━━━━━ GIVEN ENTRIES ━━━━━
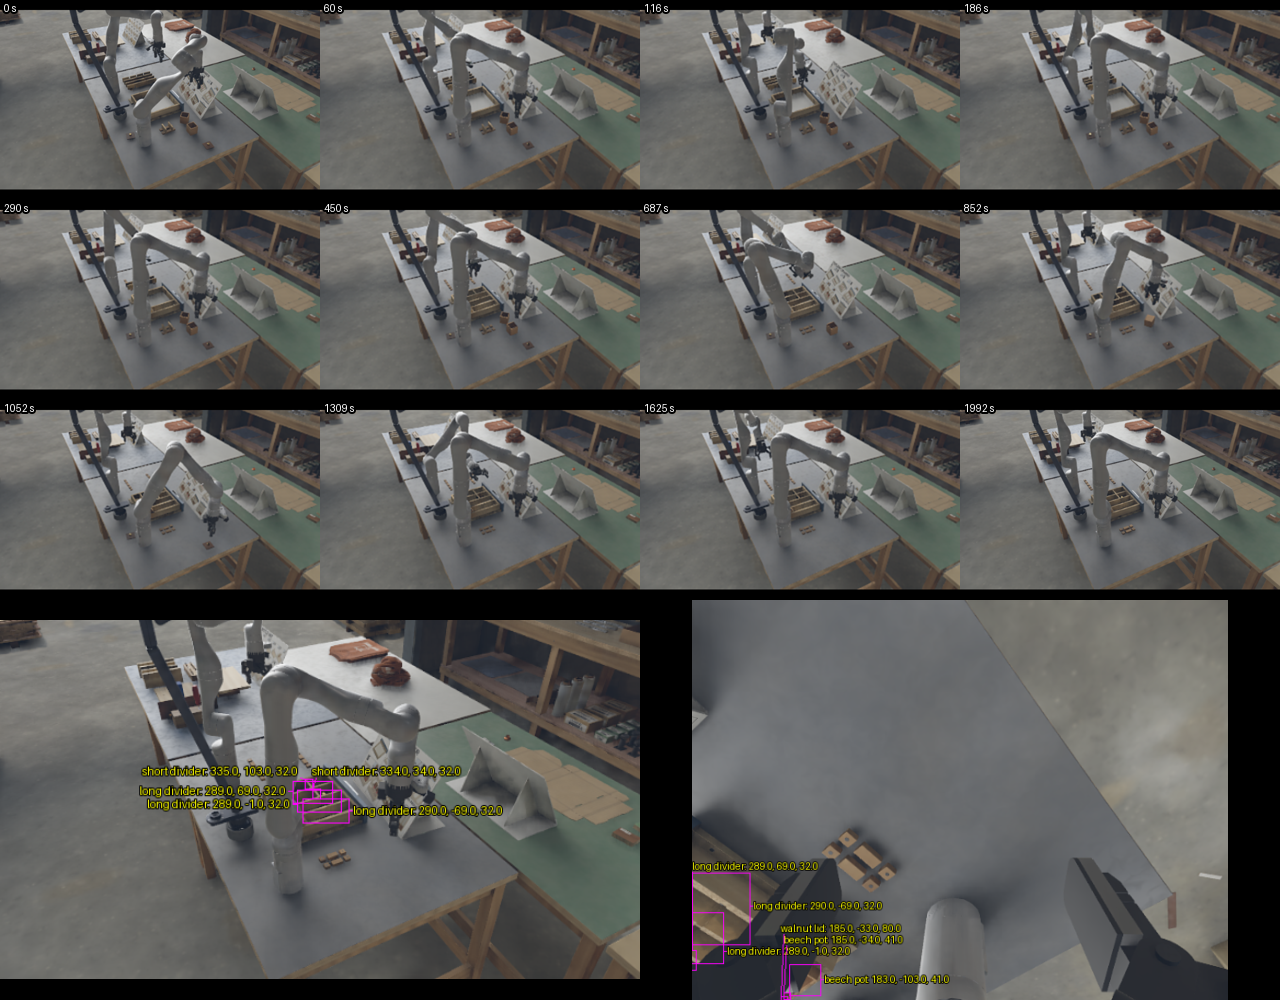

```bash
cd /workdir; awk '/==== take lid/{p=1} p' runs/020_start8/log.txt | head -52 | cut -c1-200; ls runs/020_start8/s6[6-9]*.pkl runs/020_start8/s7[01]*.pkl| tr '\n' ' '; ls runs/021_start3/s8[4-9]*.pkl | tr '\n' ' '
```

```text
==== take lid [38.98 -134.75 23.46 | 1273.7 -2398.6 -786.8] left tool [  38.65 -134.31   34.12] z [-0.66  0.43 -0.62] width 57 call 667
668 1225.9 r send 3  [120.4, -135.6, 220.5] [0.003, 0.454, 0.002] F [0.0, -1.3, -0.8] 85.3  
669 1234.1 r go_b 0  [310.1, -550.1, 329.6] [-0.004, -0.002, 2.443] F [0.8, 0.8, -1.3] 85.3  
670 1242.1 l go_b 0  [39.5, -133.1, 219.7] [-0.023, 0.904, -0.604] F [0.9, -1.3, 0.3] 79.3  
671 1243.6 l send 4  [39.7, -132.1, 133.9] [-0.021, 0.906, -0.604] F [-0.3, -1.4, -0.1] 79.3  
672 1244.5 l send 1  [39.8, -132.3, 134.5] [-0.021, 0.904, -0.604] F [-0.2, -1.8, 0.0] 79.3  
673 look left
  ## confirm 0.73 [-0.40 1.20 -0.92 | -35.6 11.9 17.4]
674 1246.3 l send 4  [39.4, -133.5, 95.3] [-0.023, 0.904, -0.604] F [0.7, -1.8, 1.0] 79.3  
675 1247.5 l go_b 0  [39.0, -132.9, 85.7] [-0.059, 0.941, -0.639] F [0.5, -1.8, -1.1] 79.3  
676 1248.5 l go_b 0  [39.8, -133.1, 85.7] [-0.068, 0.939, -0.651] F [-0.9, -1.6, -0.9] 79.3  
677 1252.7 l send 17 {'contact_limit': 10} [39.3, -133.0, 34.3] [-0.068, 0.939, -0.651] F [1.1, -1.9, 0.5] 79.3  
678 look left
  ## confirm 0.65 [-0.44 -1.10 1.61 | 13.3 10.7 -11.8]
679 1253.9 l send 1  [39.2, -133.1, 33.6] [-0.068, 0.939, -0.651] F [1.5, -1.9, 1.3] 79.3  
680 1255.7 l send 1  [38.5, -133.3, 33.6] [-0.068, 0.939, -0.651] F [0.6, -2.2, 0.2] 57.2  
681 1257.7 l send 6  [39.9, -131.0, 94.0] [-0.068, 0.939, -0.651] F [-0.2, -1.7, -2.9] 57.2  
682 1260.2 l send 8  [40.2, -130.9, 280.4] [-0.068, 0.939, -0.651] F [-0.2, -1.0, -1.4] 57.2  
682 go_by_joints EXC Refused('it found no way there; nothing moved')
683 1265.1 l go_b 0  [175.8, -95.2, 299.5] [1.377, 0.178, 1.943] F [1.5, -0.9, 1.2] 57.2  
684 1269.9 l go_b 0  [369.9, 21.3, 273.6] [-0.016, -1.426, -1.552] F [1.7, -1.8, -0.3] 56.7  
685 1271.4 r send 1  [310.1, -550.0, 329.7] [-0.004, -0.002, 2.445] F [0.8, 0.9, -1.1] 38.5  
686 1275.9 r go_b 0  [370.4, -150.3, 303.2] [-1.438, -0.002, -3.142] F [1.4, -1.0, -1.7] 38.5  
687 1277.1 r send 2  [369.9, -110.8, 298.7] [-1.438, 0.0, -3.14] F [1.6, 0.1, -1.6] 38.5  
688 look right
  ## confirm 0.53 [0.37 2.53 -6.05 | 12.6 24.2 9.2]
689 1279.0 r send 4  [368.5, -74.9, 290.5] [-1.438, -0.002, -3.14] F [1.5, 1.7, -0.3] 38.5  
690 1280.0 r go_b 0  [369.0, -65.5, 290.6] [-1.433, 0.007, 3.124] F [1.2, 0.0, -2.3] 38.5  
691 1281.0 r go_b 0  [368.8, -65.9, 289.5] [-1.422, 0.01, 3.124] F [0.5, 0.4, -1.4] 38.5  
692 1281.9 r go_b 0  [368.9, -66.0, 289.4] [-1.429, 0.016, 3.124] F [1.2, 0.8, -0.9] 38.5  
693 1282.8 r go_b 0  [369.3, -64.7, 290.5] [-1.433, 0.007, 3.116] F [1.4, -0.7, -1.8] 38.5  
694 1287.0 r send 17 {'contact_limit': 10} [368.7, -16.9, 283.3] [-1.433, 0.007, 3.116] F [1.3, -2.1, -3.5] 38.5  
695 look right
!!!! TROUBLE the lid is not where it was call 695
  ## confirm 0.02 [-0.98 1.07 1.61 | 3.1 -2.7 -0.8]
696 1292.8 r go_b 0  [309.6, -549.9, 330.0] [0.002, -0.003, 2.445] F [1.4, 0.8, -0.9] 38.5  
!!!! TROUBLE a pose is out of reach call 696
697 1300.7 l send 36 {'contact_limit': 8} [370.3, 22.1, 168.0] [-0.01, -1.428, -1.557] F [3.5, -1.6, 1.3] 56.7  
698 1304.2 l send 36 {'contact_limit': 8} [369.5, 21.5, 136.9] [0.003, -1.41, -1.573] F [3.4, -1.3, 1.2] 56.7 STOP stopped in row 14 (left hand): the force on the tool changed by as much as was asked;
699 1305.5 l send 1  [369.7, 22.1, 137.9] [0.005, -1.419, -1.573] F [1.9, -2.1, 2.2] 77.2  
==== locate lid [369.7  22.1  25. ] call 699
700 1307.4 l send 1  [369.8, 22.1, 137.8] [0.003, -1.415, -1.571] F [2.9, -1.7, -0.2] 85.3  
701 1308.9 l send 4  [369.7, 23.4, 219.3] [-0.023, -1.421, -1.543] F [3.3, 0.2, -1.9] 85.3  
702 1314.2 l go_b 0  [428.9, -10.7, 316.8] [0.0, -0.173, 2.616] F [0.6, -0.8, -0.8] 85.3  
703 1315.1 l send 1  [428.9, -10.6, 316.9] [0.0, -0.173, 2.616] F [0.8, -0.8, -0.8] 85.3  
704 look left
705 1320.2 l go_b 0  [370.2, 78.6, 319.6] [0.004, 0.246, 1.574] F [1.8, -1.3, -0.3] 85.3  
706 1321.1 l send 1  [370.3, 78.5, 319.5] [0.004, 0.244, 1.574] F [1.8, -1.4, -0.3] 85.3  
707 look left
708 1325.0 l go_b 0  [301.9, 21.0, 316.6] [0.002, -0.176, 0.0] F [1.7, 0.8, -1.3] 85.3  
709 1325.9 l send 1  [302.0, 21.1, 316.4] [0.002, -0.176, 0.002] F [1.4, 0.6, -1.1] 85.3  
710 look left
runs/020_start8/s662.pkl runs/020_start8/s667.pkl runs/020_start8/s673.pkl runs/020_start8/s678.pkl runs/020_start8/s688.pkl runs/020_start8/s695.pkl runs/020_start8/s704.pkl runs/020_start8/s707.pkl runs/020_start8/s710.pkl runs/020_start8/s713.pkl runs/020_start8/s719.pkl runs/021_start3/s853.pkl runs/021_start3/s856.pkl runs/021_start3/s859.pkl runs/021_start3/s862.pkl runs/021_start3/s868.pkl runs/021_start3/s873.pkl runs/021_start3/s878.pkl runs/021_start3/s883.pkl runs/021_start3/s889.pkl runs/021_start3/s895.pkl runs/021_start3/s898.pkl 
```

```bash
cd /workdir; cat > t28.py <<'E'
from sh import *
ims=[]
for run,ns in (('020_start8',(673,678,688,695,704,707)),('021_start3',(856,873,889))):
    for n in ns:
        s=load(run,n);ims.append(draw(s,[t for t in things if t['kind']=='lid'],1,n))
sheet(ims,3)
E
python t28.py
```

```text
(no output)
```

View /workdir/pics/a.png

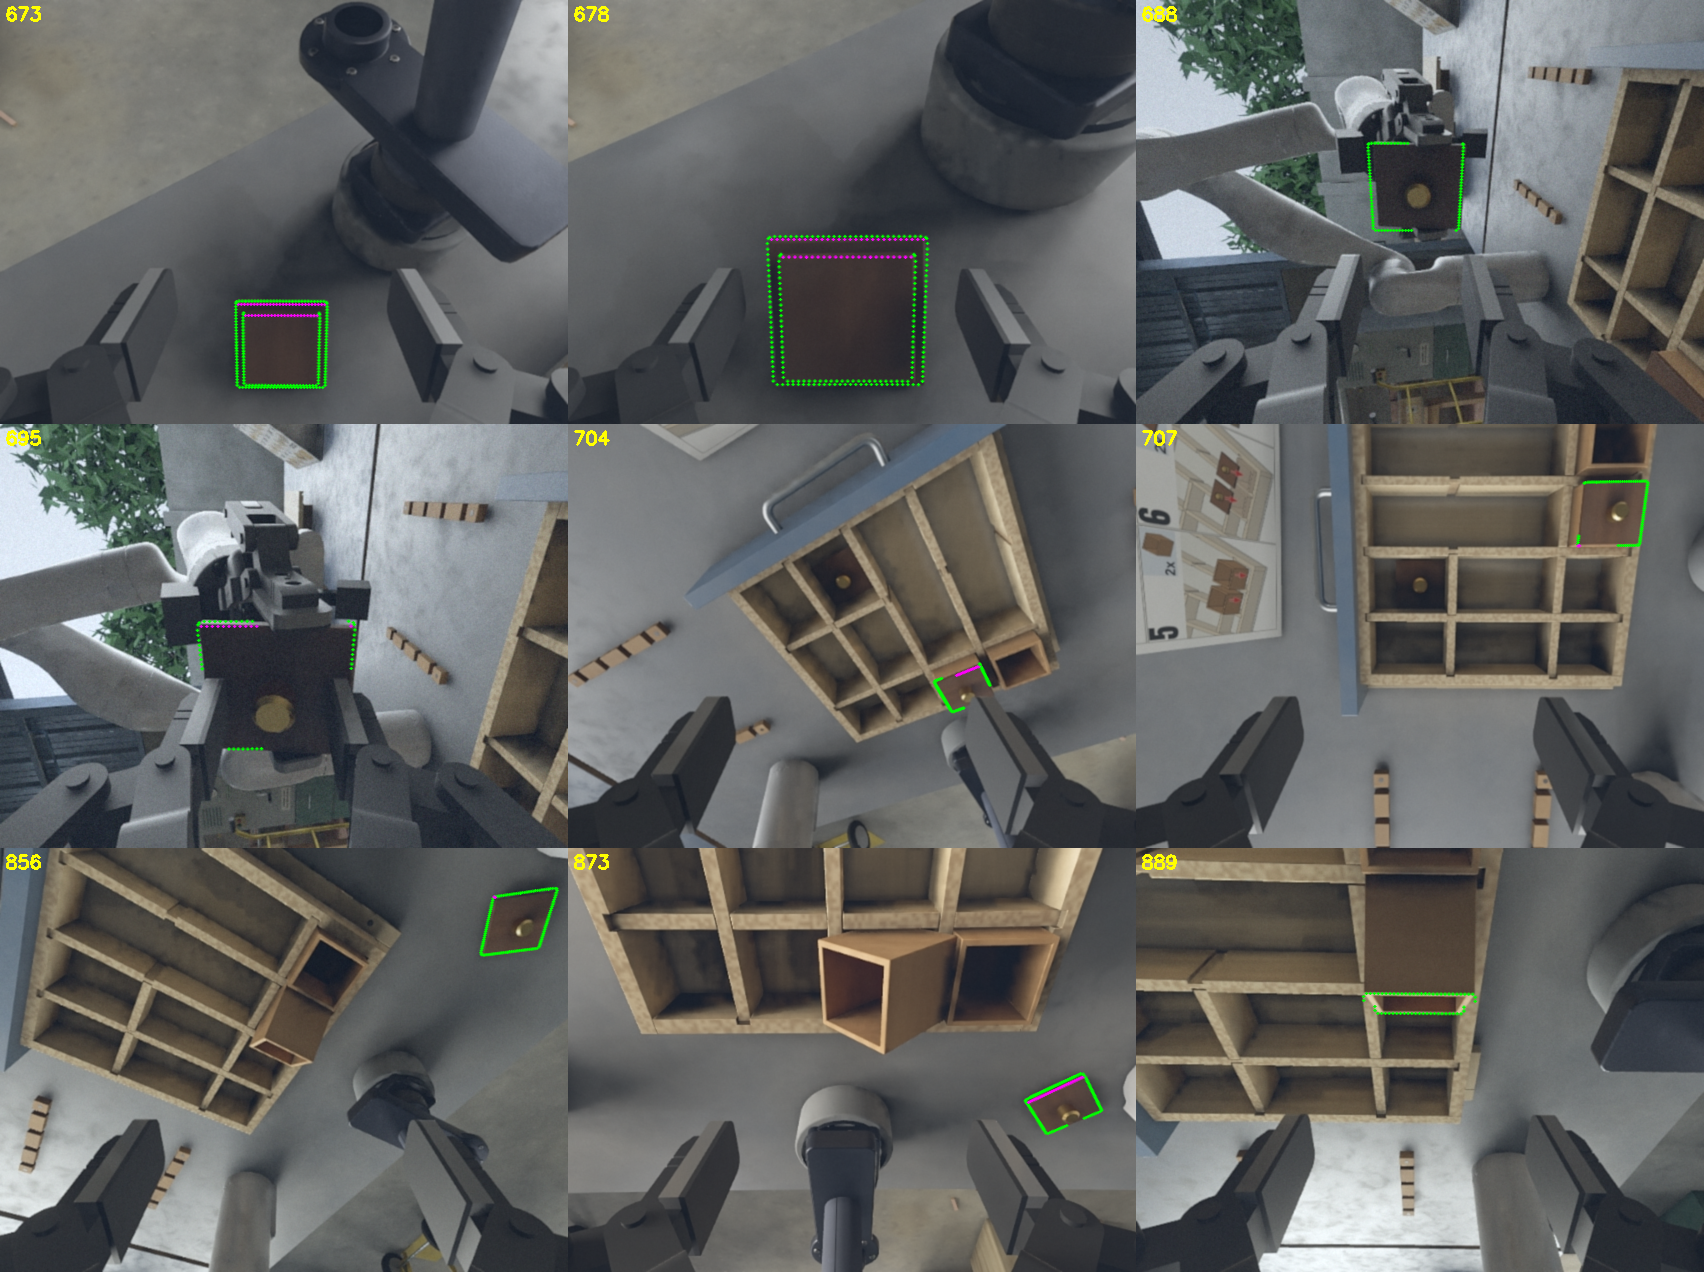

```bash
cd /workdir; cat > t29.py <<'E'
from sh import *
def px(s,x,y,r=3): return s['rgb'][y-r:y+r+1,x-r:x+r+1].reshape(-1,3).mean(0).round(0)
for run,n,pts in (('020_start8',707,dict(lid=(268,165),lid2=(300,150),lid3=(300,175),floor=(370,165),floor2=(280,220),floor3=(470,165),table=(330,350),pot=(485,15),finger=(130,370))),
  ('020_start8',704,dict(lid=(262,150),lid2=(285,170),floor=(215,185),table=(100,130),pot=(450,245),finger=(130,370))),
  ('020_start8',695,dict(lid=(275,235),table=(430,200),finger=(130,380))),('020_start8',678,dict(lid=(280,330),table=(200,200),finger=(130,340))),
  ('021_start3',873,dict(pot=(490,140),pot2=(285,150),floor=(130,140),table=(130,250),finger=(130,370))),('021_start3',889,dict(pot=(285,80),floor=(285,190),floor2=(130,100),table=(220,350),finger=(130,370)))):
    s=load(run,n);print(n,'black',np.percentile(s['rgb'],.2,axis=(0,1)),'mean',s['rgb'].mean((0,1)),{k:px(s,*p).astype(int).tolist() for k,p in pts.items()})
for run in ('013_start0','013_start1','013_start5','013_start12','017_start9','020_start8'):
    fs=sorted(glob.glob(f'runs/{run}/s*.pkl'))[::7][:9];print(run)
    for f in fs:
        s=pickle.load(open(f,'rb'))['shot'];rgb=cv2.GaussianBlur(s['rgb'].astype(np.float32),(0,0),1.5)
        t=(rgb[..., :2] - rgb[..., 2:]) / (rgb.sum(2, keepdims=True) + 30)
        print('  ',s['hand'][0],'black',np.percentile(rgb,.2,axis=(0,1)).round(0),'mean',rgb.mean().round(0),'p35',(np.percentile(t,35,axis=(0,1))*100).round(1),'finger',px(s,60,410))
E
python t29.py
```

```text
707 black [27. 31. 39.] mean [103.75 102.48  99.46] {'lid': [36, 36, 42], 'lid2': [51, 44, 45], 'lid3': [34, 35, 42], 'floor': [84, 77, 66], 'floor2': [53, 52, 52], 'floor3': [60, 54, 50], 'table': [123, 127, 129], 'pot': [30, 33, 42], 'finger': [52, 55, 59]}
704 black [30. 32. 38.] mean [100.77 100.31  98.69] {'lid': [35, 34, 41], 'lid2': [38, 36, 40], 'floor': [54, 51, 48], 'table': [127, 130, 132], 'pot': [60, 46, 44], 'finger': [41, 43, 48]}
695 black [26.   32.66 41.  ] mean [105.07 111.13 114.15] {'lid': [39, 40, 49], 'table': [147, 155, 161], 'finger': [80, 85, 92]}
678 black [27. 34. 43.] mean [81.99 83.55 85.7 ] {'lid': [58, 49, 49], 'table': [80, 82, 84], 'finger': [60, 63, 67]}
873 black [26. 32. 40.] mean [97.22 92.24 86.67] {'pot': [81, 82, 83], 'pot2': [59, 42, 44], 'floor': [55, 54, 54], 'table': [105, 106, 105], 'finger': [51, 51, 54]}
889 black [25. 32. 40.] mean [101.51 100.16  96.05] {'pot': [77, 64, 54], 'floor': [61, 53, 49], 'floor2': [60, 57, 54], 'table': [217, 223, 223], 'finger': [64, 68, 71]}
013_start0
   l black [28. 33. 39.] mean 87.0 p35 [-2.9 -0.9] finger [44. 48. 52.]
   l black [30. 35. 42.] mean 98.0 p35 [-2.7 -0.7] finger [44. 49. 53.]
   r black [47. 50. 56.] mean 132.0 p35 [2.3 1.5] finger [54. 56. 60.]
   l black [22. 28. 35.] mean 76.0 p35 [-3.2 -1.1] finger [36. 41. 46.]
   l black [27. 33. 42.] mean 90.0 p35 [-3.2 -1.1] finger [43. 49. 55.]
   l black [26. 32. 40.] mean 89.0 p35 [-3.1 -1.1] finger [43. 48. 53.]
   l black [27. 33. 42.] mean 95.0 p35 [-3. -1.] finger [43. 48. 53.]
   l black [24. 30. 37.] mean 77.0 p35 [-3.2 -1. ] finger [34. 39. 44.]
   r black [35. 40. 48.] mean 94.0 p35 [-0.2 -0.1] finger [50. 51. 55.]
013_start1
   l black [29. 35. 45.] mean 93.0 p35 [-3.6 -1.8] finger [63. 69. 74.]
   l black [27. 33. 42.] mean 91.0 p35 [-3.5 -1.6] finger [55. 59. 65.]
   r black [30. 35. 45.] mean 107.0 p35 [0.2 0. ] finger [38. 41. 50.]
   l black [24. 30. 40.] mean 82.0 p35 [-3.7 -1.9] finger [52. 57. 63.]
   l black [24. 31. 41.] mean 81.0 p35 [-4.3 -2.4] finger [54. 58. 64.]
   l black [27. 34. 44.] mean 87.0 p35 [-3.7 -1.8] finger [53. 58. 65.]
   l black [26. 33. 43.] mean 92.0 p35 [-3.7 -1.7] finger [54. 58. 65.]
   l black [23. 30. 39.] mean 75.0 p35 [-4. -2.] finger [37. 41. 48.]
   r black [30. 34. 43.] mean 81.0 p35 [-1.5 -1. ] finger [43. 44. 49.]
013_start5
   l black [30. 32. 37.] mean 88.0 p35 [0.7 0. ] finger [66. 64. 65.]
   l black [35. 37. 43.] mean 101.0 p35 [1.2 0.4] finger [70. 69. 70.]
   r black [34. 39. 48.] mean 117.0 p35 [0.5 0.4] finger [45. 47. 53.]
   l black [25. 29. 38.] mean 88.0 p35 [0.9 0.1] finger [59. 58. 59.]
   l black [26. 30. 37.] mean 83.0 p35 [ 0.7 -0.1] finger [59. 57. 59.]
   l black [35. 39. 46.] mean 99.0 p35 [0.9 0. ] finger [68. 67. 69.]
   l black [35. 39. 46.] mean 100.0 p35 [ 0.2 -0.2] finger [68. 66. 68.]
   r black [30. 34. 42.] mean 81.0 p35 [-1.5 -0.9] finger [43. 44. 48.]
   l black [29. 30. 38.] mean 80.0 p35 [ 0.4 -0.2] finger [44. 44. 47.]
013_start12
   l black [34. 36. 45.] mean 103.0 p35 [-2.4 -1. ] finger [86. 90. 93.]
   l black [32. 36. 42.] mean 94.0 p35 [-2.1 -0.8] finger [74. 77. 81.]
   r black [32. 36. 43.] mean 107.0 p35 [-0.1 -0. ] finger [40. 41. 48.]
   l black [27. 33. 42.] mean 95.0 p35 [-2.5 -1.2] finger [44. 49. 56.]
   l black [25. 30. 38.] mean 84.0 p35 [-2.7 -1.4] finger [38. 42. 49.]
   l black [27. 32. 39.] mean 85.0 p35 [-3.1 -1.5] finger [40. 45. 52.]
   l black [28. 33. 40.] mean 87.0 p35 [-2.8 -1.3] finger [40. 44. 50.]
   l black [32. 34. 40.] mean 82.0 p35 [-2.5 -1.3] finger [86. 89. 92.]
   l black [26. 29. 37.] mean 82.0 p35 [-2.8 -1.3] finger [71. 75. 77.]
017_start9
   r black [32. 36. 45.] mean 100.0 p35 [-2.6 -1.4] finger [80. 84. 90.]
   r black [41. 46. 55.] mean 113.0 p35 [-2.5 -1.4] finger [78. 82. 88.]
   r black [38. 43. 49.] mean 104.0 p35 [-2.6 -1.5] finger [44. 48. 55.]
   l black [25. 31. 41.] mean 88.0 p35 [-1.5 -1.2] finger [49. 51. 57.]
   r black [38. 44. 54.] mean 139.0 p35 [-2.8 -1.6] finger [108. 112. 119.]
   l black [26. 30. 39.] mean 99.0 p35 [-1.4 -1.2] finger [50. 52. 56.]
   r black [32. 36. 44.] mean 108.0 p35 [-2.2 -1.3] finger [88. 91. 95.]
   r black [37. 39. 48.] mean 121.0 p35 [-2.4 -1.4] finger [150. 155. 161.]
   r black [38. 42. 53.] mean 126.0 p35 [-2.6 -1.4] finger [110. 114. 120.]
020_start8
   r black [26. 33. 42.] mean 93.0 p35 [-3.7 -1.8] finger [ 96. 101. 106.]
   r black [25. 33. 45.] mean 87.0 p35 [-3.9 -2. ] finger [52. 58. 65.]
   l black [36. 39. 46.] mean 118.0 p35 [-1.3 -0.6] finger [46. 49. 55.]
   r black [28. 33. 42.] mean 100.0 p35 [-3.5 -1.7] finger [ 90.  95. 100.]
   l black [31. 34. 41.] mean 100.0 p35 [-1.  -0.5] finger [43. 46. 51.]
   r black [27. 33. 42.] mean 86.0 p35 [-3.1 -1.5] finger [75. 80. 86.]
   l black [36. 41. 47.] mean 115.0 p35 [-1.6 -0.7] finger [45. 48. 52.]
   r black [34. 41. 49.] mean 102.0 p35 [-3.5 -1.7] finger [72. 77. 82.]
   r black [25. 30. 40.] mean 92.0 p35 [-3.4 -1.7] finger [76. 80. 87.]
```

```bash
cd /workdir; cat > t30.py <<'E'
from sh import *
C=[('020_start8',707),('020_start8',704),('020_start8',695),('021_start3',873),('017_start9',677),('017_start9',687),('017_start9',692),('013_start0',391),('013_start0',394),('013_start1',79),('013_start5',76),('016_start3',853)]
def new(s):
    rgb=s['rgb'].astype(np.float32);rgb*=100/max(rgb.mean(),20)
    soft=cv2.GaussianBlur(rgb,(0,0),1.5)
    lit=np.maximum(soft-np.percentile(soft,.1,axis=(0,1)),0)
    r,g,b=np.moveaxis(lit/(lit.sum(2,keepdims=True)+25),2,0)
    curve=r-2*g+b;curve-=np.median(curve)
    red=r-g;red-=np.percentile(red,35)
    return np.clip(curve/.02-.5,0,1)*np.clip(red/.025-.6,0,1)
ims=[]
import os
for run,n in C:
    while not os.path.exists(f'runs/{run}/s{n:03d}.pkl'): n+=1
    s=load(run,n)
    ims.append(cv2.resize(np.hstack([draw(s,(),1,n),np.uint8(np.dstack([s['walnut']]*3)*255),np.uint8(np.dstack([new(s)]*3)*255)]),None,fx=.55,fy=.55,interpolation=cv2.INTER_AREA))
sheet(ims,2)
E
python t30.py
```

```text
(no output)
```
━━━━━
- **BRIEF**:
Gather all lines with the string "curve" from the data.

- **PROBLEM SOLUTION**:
    curve=r-2*g+b;curve-=np.median(curve)
    return np.clip(curve/.02-.5,0,1)*np.clip(red/.025-.6,0,1)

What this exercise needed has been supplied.